Powdered bacon, seaweed smoke, candied tuna, lavender's scent meandering up to my nose. Those components contributed to the best meal I've eaten. Ever.

I shouldn't have been surprised, really. Those flavors, after all, came from chef Grant Achatz's kitchen at Alinea in Chicago.

Yes, that Grant Achatz -- the one the James Beard Foundation honored as Best Chef Great Lakes in the culinary world's version of the Oscars, and who snagged the Chicago culinary community's excellence award earlier this year.

Yes, that Alinea -- the Lincoln Park restaurant that Gourmet magazine honored in November 2006 as the top restaurant in the country and one of an elite group awarded five stars by the Mobil Travel Guide. (Chicago's only other five-star restaurant is Charlie Trotter's.)

Diners flock to this temple of progressive gastronomy from across the country, enduring two-month waits for reservations and blizzard-related airline delays, to share communion at Achatz's tables.

"Our food is emotionally charged," said Achatz, the 33-year-old leader of the avant-garde food movement taking hold of the nation. Of the 80 or so people who dine on any given night (the restaurant seats 68), "each of those people are going to feel something different," he said.

Achatz strips ingredients down to their basics and re-imagines them: Sardines get dehydrated and used like a sushi wrapper for a sublime mix of black olive, tomato and arugula; sweet strawberries partner with pungent wasabi for an unforgettable sensation; avocado is whipped into an airy mousse in a guava soup; duck pairs with a disk of mango; and yogurt floats upon a lavender-filled pillow.

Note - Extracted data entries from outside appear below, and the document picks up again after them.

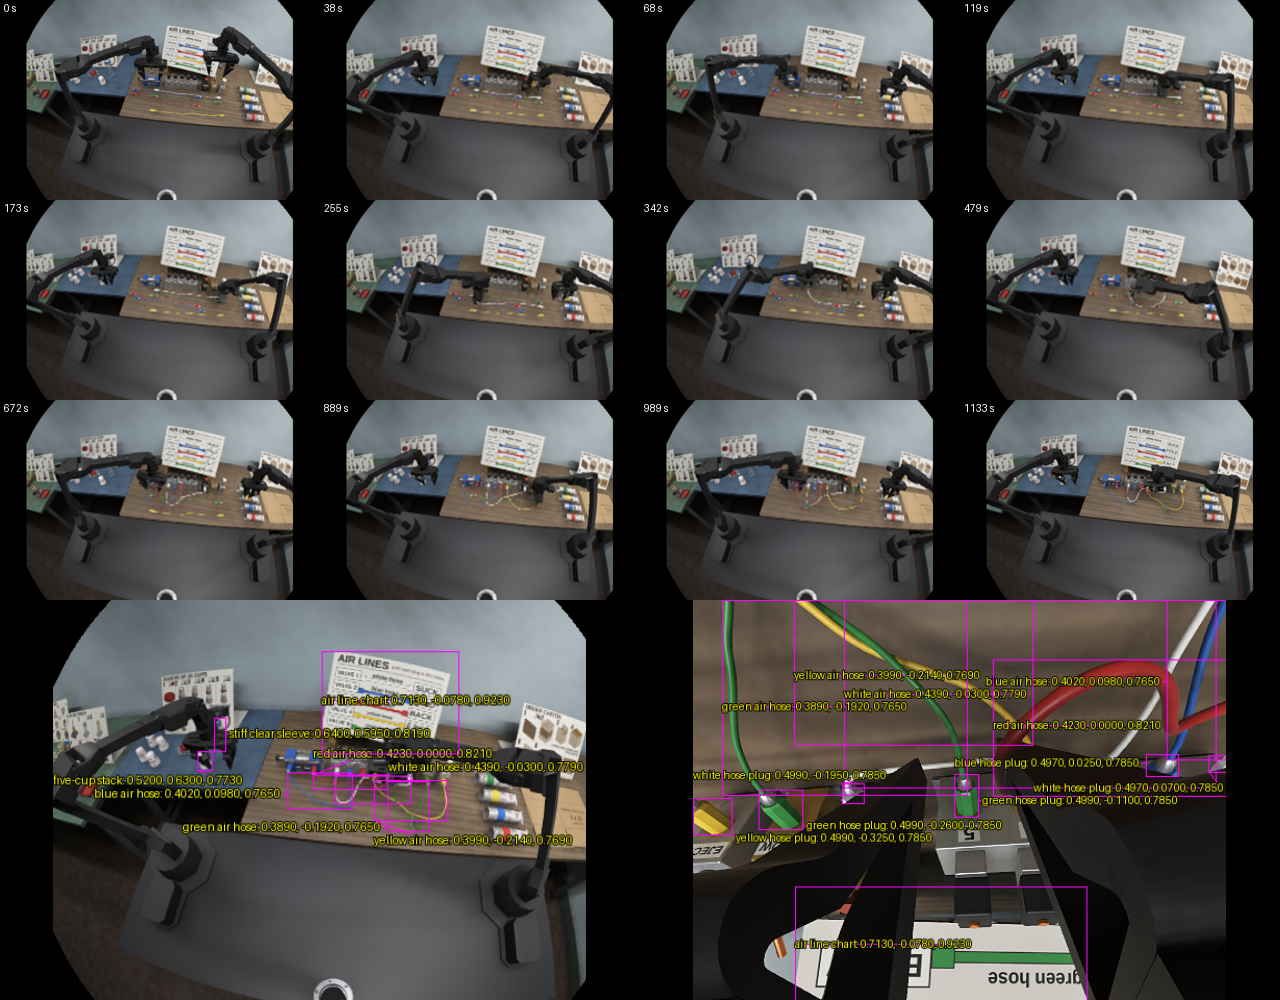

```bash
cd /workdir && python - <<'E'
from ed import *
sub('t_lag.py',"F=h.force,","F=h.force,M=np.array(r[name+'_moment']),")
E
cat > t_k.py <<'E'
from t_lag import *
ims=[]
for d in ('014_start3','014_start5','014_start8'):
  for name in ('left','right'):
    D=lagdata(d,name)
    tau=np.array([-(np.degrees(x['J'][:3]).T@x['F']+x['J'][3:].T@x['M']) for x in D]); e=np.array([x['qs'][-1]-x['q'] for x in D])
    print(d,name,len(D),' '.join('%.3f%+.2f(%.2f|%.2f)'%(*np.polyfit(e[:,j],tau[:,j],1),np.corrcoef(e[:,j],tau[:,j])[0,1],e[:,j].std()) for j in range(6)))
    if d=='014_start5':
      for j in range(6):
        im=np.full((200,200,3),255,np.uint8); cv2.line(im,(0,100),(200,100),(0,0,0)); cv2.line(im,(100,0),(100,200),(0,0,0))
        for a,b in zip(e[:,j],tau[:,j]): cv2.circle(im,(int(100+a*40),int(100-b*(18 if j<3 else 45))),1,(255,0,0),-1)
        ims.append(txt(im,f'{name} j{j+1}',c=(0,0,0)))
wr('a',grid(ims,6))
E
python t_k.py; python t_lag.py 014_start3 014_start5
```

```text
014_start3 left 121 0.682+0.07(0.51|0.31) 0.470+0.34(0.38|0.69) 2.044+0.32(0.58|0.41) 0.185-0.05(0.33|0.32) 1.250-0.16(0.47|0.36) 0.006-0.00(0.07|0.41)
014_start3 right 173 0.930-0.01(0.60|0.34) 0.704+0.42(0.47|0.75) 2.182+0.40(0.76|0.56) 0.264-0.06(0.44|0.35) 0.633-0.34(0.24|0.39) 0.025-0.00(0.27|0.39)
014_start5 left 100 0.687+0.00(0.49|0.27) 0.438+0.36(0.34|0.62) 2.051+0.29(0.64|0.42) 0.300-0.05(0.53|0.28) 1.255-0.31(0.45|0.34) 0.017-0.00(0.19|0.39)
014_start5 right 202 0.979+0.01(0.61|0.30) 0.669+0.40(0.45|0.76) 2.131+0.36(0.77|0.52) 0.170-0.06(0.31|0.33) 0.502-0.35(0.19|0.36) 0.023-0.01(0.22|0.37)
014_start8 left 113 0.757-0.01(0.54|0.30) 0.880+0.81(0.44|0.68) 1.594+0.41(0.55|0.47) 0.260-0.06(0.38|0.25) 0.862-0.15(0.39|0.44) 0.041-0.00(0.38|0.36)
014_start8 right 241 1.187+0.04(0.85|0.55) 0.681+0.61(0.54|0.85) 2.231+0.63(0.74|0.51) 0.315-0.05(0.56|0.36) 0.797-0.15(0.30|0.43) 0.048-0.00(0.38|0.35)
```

Yet the Alinea experience transcends the food. There are no forks and knives waiting on the table. Instead, serving pieces have been specially designed for some of the dishes. Pull a pin and a potato ball falls into a buttery broth; honeydew slides from a shoehorn-like device into your mouth; a round-bottomed bowl can't be set down until the clam it harbors has been consumed.

"The serving pieces help us; they are necessary tools," Achatz said. "They allow us to break the monotony of eating with a fork or spoon, off a plate or bowl."

First-time visitors to Alinea might have a difficult time finding the restaurant, let alone opening their minds to this interactive approach to fine dining. The restaurant sits across the street and steps up from Steppenwolf Theatre in a modern graystone with curtained windows. No awning protrudes over the sidewalk broadcasting the eatery's name; no neon beverage sign flashes in the window.

Walking through the door, you're still not sure you're in the right place. The entrance hallway narrows and the ceiling slopes gradually lower in a Wonka-ish way, leading to an automatic door that opens to a hostess.

The restaurant is divided into four spacious dining rooms with oversized mahogany tables and custom upholstered chairs. The chairs have to be comfortable since diners spend three to six hours in them.

From the small waiting area, diners can glimpse the controlled atmosphere in the white and stainless steel kitchen. Fresh flowers rest at the edges of the rooms, providing aesthetic rather than olfactory pleasure.

When you make a reservation, the hostess asks whether you want the $135 tasting menu, about 12 courses on any given night, or the $195 tour menu, 24 courses, give or take.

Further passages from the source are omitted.